一方、チャイルドシートを使用した場合は、強い衝撃は受けたものの、人形はチャイルドシートにしっかり固定されていた。
県内の着用率は低迷・全国44位
チャイルドシートを使用していないと、事故による死亡率がチャイルドシートを使用した場合と比べ約4.2倍に跳ね上がるという警察庁のデータもある。しかし、鹿児島県内の着用率は低迷している。

鹿児島県のチャイルドシート着用率は64.5%。比べて、全国平均は78.2%だった。鹿児島は依然低調にあり、全国では44位の着用率。鹿児島県警本部交通企画課の森山英明理事官も、県内のチャイルドシートの着用率が低いことは認めている。
しかし、福岡の事故を受けて、チャイルドシートの重要性を認識する人たちも増えているようだ。

鹿児島市の商業施設では事故が発生した8月、1歳から身長150cm未満の子どもを対象にしたジュニアシートの売り上げが、2023年の約2.3倍に増えたそうだ。

イオンモール鹿児島のベビー担当・東和代さんは「事故の影響を受けて、お盆に帰省されるお孫さんを車に乗せられるということで、シニア層のご購入が先月は多かったように感じる」と売上げ増について分析する。
また、保護者の心境にも変化が生まれていた。
県内のチャイルドシート利用者:
どんなに近距離でも着けることが面倒くさいって思ってしまうんですけど、その面倒くささを怠ることで命に関わることが起きてしまうと、一生後悔することになるので、ちょっとした距離でもちゃんと着けようという意識をより高く持っています。

県内のチャイルドシート利用者:
毎回着けるとなると、どうしてもゆるんだり、どうしても適当になっちゃうことがあったんですけど、ニュースを見て肩としっかりシートを締めて着けるように意識しています。
“身長を基準”体格に応じた使用を
法律では使用義務が6歳未満となっているチャイルドシート。福岡の事故では亡くなった2人は7歳と5歳。姉には着用義務はなかった。

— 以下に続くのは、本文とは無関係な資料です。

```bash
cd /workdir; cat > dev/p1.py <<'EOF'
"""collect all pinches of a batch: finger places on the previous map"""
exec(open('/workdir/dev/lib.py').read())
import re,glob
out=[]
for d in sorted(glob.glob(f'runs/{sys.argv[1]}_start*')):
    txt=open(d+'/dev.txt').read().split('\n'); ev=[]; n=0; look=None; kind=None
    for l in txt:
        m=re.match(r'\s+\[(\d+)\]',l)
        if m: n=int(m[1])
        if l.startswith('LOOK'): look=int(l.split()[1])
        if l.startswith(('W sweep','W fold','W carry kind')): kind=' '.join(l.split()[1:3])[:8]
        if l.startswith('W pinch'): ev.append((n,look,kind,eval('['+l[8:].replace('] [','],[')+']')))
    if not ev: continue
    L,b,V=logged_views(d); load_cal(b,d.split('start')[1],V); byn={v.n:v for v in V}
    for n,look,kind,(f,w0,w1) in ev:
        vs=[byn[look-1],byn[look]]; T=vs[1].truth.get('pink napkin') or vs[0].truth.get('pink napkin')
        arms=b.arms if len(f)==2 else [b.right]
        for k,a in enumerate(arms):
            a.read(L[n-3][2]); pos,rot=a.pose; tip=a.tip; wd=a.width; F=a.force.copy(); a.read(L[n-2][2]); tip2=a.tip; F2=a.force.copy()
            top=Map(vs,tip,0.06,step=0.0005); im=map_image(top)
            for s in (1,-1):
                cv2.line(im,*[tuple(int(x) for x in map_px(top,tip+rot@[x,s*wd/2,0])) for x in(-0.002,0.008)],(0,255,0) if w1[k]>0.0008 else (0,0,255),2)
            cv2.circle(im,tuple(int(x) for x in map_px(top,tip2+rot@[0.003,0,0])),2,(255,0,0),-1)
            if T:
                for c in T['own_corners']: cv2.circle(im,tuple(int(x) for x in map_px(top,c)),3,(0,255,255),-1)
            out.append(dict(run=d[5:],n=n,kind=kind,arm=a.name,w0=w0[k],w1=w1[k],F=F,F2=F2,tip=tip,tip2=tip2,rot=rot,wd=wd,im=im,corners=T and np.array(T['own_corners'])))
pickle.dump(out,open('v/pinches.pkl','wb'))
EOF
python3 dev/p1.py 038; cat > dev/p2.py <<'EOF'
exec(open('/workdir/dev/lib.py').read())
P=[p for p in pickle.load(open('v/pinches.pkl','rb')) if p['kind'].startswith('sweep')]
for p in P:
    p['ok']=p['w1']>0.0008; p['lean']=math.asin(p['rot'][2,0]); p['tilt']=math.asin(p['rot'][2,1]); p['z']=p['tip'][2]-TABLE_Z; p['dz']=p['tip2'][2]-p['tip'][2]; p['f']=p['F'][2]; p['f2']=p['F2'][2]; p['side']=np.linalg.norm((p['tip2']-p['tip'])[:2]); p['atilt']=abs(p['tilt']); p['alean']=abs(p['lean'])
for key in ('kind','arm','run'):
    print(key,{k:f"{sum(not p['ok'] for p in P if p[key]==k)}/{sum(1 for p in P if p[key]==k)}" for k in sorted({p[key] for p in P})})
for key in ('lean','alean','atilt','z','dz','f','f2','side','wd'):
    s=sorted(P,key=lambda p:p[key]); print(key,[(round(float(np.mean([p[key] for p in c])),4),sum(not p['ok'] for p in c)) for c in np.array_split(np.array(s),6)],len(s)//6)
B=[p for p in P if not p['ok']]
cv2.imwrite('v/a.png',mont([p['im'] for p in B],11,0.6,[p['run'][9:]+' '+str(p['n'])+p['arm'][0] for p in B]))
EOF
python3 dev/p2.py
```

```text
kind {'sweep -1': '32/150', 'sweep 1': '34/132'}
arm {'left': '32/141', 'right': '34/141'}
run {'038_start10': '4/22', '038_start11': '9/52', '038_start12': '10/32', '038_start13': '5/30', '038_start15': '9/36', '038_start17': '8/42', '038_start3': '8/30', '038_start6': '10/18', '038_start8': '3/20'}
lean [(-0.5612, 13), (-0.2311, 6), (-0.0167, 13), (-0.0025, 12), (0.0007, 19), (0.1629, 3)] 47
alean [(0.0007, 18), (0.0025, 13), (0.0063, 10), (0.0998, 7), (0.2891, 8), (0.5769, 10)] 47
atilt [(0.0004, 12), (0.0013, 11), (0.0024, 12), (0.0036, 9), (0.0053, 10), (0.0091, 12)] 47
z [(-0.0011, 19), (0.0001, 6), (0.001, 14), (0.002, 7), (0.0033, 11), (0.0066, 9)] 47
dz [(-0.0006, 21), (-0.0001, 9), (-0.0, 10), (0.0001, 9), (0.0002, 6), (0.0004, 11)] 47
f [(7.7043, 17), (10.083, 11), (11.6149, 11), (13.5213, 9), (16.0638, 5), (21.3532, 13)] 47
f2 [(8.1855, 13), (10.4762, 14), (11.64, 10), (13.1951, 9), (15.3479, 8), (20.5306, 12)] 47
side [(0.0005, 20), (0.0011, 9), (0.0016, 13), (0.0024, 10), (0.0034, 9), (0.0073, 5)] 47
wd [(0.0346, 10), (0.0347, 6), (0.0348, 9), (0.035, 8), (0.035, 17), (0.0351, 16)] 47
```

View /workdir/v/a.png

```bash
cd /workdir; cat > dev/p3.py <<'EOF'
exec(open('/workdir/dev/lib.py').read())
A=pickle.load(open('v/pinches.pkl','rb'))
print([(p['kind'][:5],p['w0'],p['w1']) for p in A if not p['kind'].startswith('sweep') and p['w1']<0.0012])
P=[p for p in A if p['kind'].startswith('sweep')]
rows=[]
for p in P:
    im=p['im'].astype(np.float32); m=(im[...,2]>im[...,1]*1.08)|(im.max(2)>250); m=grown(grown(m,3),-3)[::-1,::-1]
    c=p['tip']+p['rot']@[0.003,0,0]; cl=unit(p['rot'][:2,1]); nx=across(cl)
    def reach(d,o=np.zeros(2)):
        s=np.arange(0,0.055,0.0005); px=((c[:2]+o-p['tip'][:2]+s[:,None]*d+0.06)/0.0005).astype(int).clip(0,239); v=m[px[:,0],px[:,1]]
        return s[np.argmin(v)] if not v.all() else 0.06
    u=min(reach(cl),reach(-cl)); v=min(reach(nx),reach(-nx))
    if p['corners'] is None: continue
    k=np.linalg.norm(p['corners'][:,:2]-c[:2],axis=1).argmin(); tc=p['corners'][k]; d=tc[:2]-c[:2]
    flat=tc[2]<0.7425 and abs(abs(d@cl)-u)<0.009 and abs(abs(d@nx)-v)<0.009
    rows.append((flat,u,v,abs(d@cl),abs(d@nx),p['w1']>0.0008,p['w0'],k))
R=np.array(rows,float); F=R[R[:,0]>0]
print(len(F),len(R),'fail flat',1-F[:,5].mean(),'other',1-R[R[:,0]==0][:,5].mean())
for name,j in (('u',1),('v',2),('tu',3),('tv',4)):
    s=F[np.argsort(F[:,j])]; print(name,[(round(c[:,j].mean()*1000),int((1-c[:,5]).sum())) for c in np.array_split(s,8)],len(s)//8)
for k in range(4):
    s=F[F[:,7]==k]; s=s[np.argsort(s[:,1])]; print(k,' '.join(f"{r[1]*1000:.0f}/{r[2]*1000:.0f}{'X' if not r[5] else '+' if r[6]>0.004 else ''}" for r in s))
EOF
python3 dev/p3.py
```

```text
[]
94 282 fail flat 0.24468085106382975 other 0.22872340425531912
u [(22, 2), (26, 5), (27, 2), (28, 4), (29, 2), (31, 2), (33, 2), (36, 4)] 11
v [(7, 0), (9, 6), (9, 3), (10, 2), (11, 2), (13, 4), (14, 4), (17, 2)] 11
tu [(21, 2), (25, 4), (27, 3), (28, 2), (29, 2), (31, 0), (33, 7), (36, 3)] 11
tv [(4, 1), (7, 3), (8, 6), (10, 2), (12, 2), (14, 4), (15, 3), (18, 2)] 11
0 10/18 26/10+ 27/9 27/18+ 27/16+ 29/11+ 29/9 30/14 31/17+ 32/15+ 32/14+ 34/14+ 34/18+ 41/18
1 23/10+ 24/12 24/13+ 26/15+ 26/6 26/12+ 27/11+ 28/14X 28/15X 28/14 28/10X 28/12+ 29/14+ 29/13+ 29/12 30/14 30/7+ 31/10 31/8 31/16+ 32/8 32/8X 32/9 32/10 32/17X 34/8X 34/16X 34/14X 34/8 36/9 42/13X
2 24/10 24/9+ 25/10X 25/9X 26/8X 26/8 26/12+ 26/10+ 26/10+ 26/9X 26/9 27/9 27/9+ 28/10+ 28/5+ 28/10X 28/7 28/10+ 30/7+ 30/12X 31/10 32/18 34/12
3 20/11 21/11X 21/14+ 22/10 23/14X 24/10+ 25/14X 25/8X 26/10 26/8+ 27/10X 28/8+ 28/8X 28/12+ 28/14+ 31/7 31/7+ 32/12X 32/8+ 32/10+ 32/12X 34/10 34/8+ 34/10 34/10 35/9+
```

しかし、JAFが事故以前から使用基準として提案しているのが年齢ではなく“身長”だ。150cm未満の子どもに対してチャイルドシートの使用を推奨している。

JAF鹿児島支部・中尾光孝さん:
お子さんを座らせた場合、どうしても骨格もできていないのでおなかの部分にシートベルトがあたってしまう。福岡であった事故はおなかの方で損傷してしまったので、おそらくシートベルトはしていたが、おなかの方で支えてしまったのではないか。そうなってしまうと、万が一事故をした場合、首が挟まれるか、おなかの臓器を損傷してしまうかのどちらかになってしまう。
150cm未満の大人については、シートベルトの高さやクッションを敷くなど、自身で調整が可能なため、「大人の着用は必要ないと考えている」という。

“身長を基準にする”という考え方について、ドライバーたちからは、「賛成です。その子の体格に合わせてこう決めていくのがいいんじゃないかと私も思います」「安全を考えた上で、年齢じゃなくて身長制限の方でというのであれば、それはそれで変えていくべきなのかなって思います」と納得の声が上がった。
かけがえのない子どもの命を守るために利用するチャイルドシート。6歳未満という法律上の規定と合わせ、子どもの体格も考慮しながら命を守るための判断がドライバー、一人一人に求められている。